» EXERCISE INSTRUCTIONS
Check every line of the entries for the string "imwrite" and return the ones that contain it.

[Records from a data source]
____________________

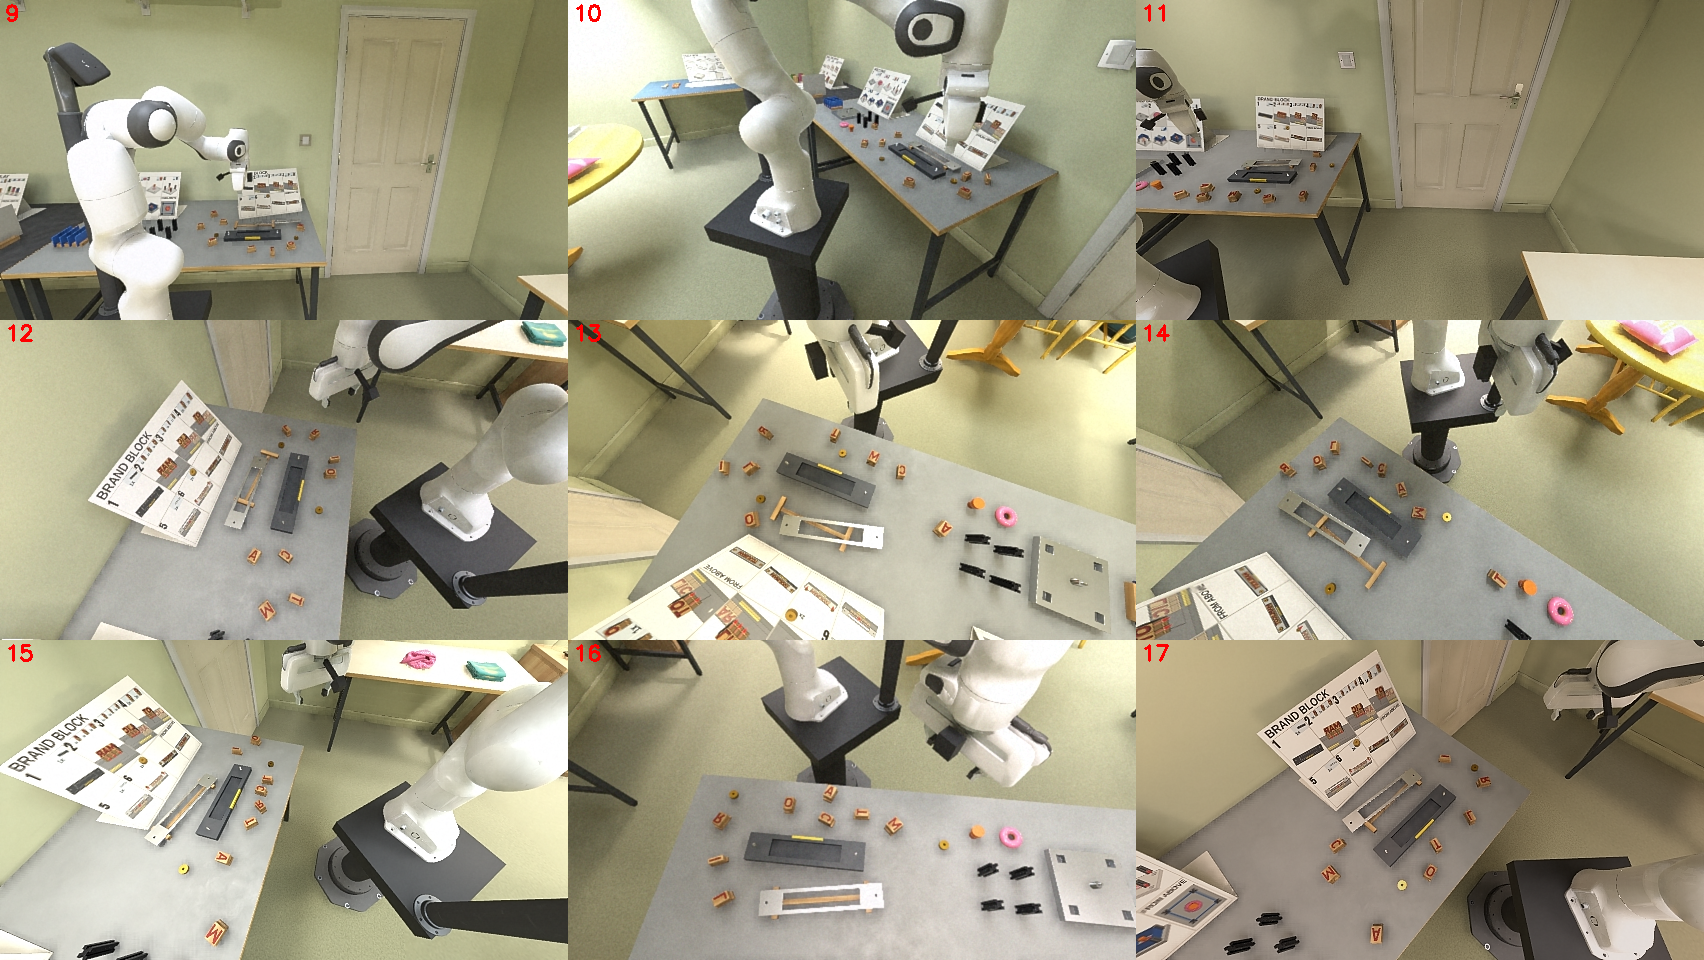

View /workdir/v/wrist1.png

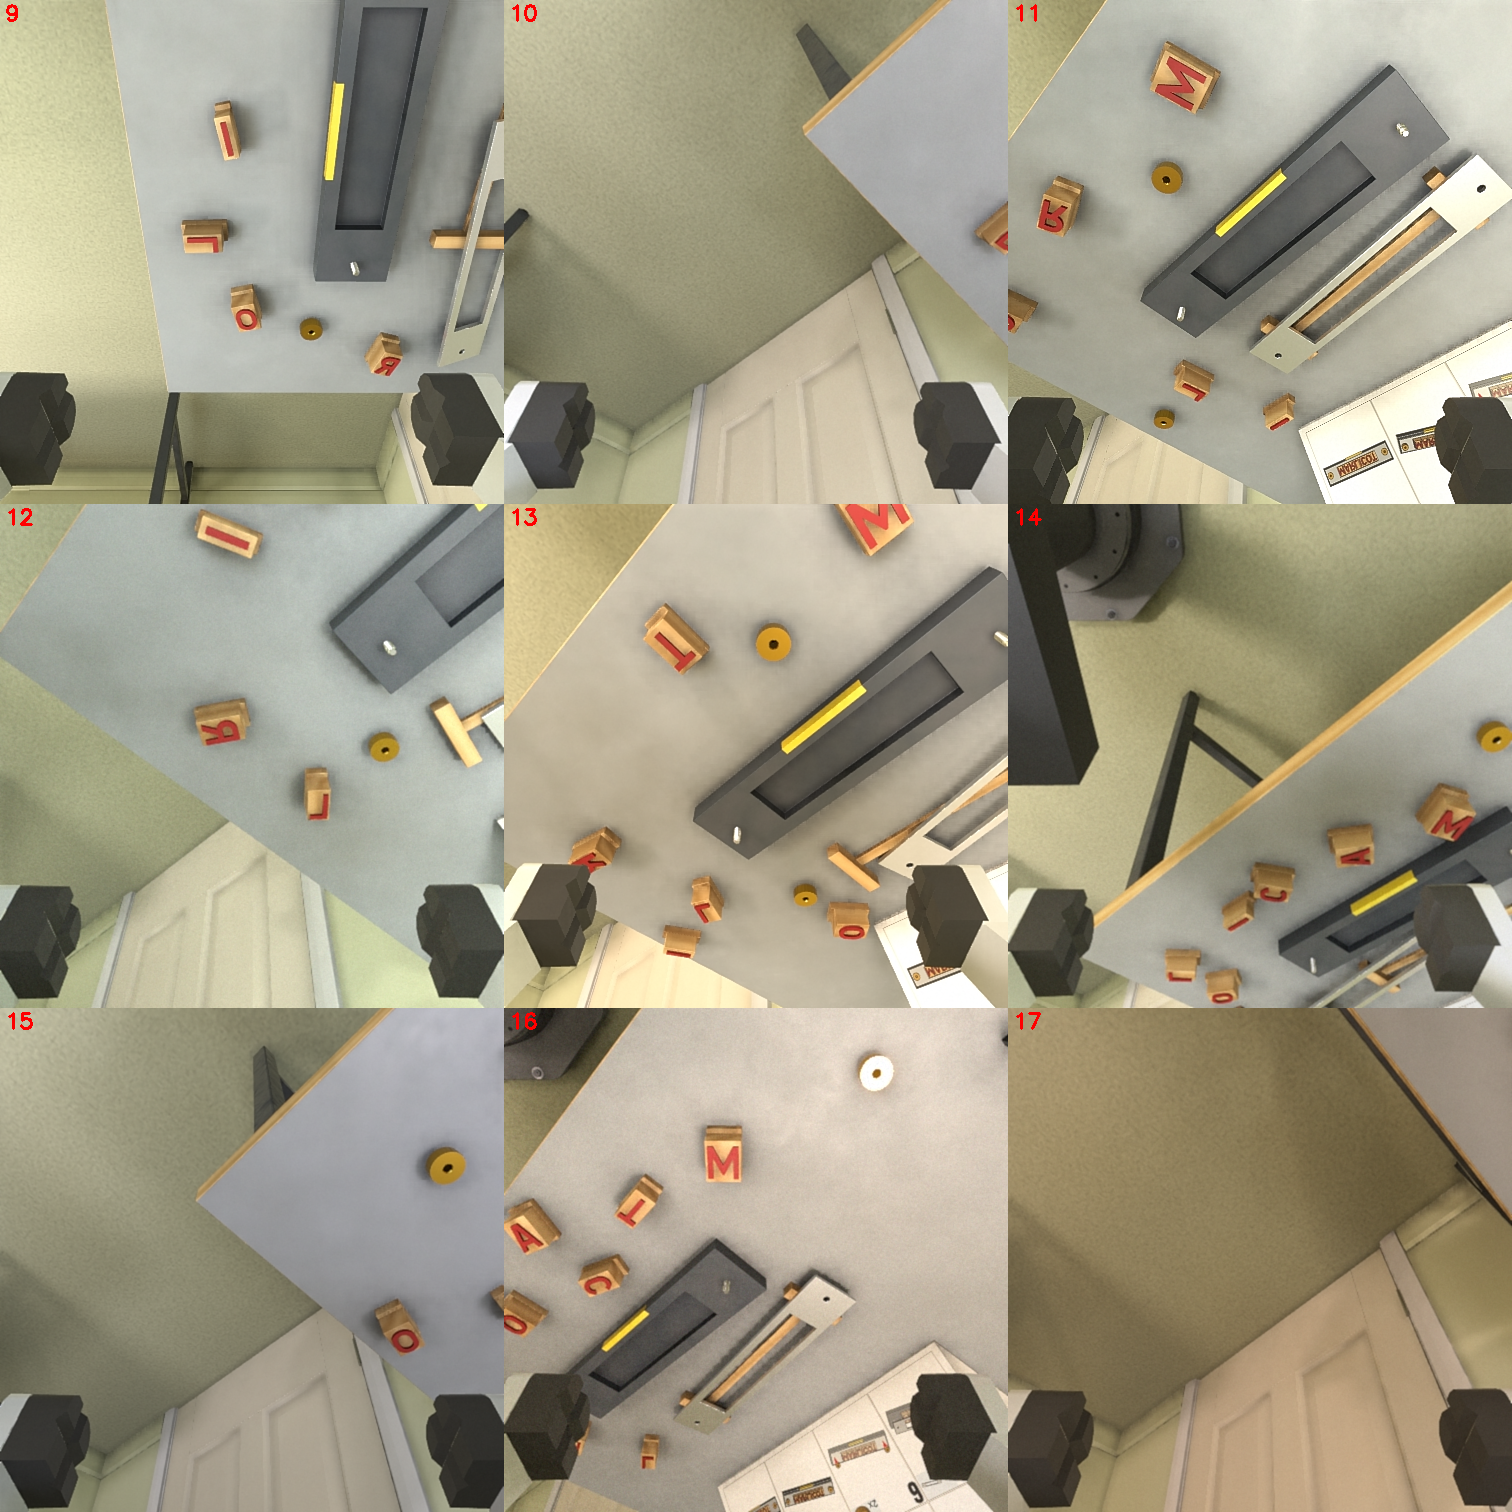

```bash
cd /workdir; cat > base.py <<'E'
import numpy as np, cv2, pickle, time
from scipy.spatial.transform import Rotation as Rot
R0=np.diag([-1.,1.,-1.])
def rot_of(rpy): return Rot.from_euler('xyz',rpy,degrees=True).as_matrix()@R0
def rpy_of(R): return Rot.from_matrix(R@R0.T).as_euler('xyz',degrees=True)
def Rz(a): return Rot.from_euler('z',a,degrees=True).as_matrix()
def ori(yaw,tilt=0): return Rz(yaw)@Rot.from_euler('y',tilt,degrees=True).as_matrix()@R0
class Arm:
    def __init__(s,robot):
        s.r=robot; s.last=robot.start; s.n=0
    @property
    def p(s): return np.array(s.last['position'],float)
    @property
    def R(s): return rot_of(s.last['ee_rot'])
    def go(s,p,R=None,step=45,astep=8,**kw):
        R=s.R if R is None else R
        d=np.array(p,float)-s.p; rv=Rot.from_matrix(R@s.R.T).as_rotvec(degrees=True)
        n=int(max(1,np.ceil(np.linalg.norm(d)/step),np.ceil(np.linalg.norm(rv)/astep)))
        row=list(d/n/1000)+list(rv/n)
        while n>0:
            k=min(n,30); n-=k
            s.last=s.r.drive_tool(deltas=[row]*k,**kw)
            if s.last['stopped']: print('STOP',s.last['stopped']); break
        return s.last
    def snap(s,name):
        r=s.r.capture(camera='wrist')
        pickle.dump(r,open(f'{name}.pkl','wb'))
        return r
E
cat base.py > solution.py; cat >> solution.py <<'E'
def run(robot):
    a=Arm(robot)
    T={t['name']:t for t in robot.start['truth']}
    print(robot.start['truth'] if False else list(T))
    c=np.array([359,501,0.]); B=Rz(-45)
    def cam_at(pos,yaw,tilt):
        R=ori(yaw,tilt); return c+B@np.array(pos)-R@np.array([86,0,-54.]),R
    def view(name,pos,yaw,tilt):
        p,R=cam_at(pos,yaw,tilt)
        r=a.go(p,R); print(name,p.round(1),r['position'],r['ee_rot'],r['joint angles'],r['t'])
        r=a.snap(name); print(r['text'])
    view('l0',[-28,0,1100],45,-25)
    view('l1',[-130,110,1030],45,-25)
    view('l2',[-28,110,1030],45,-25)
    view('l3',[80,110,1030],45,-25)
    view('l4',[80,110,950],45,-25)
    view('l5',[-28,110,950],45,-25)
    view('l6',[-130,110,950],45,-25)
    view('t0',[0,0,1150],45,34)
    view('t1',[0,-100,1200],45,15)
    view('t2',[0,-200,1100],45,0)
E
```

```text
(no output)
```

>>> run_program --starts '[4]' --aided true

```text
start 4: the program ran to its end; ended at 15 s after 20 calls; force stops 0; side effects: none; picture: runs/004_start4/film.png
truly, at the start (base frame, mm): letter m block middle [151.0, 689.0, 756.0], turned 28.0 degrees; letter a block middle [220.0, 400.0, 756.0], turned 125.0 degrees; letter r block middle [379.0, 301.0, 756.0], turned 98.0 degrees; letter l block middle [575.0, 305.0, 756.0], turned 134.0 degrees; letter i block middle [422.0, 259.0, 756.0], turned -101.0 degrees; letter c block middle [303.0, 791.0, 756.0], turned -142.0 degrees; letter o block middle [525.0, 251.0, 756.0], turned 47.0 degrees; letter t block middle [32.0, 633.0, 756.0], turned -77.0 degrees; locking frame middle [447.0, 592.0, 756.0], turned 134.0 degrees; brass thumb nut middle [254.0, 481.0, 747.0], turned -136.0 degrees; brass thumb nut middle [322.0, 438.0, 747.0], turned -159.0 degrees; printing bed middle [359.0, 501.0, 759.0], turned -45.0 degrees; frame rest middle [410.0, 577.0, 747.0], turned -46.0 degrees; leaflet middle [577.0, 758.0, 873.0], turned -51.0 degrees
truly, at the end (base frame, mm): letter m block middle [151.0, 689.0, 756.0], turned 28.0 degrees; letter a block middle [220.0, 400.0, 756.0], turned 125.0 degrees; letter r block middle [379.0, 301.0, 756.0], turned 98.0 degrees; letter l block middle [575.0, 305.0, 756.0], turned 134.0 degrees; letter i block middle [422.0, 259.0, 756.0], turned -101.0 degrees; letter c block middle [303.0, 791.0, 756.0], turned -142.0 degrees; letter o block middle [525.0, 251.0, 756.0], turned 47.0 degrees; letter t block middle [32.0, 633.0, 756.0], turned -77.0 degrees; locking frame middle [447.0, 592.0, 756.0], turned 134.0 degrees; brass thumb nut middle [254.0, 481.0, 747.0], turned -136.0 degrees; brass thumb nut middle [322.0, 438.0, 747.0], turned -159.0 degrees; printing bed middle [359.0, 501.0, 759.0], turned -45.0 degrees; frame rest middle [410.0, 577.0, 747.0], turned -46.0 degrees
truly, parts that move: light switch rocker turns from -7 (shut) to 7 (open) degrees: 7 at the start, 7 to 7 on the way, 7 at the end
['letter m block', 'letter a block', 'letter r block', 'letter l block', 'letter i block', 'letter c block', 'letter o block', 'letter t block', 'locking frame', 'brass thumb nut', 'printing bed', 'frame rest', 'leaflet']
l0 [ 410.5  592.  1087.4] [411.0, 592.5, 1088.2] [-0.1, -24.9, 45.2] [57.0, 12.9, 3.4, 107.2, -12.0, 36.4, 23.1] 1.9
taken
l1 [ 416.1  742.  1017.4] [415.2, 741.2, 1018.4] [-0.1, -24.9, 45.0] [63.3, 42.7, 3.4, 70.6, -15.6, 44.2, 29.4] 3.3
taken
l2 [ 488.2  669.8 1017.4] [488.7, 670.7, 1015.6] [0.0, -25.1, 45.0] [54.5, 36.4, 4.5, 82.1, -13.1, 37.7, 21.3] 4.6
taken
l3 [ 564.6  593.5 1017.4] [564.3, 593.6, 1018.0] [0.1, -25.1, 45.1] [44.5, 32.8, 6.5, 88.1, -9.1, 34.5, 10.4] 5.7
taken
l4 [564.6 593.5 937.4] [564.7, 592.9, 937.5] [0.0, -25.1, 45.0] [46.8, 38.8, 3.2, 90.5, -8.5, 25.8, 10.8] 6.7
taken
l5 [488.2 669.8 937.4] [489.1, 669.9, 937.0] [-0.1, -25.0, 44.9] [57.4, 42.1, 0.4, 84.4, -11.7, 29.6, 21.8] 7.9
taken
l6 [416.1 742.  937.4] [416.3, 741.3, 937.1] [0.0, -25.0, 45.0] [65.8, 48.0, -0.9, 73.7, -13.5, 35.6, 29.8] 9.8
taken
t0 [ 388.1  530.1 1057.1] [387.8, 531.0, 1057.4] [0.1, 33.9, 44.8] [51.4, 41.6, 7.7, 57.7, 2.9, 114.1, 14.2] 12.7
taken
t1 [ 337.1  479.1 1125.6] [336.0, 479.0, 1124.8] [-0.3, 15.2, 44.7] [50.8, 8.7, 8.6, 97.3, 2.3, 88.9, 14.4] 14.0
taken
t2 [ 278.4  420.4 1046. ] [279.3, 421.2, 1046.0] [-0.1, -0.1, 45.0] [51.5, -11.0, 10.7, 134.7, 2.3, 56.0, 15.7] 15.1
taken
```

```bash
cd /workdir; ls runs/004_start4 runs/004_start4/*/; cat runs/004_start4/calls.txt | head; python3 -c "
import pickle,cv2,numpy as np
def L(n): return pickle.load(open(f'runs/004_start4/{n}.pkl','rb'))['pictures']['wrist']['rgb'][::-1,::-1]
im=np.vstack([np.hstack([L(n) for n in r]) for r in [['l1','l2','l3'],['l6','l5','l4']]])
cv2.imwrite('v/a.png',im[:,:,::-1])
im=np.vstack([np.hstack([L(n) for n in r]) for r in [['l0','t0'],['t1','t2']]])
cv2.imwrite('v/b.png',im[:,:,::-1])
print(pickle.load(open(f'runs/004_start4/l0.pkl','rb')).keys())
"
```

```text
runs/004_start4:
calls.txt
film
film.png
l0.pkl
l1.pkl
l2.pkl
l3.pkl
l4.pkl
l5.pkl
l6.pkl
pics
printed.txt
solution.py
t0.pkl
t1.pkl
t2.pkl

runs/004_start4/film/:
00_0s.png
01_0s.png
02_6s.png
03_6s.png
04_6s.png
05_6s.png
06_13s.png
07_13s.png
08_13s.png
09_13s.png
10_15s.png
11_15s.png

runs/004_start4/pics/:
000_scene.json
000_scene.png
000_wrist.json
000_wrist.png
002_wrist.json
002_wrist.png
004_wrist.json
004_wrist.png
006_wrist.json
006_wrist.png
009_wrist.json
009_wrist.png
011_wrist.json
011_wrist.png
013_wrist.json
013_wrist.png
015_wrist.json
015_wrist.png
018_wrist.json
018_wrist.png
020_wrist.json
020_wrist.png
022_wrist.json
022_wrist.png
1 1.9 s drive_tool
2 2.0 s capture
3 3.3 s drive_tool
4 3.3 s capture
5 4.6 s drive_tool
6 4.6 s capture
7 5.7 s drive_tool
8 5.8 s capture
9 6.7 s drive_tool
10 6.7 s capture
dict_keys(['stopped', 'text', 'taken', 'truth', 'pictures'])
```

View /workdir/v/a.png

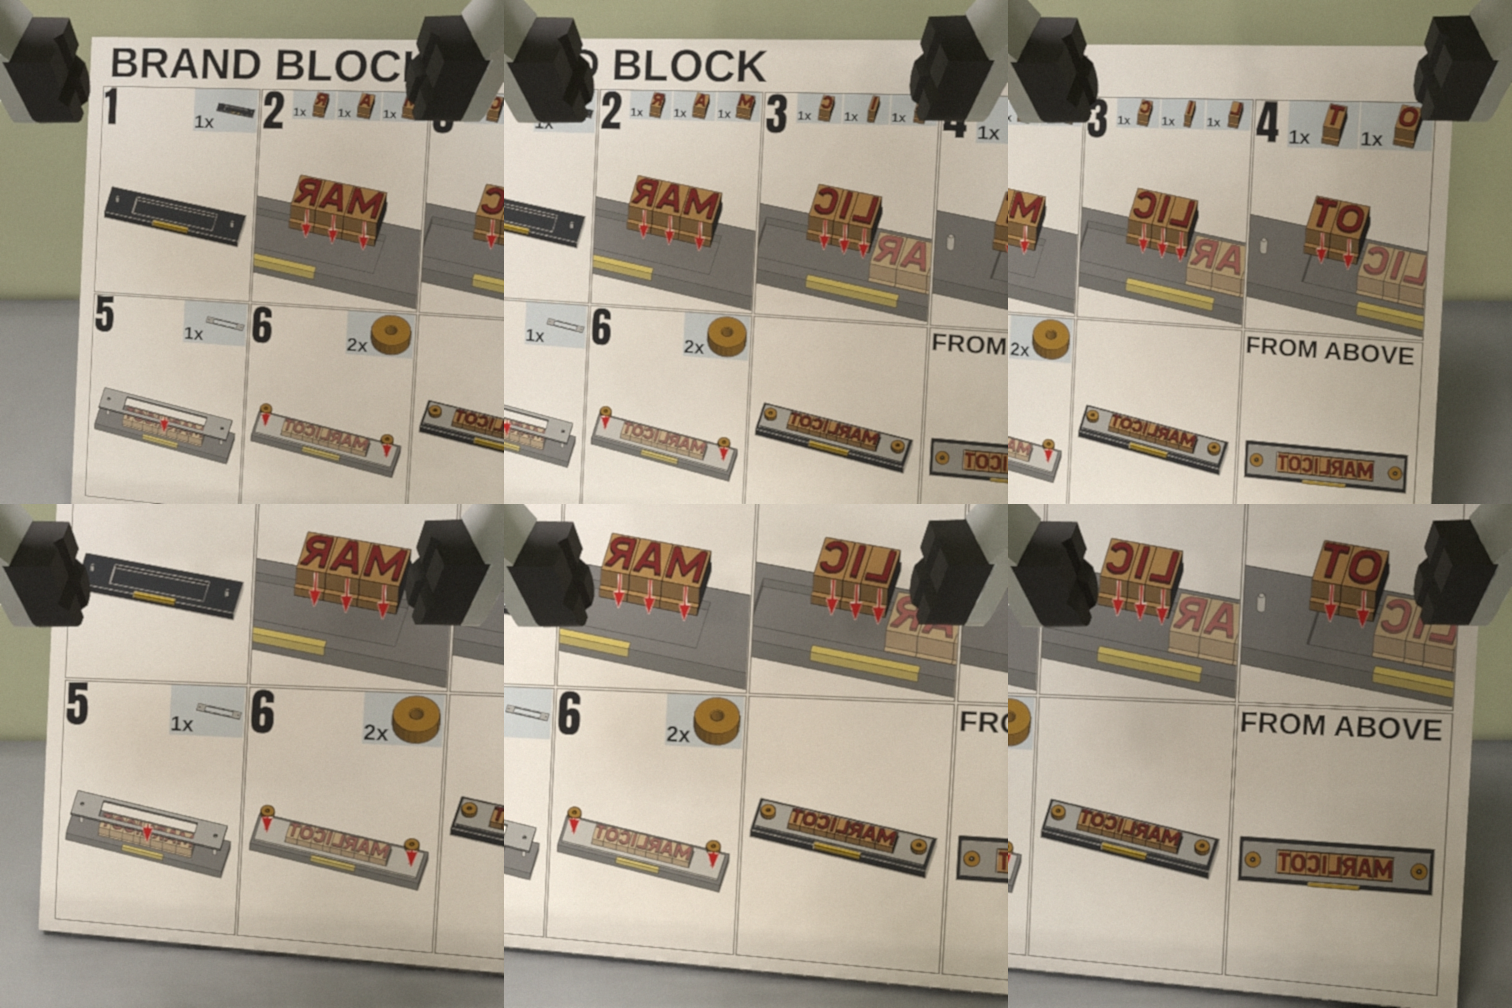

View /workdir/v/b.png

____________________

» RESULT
cv2.imwrite('v/a.png',im[:,:,::-1])
cv2.imwrite('v/b.png',im[:,:,::-1])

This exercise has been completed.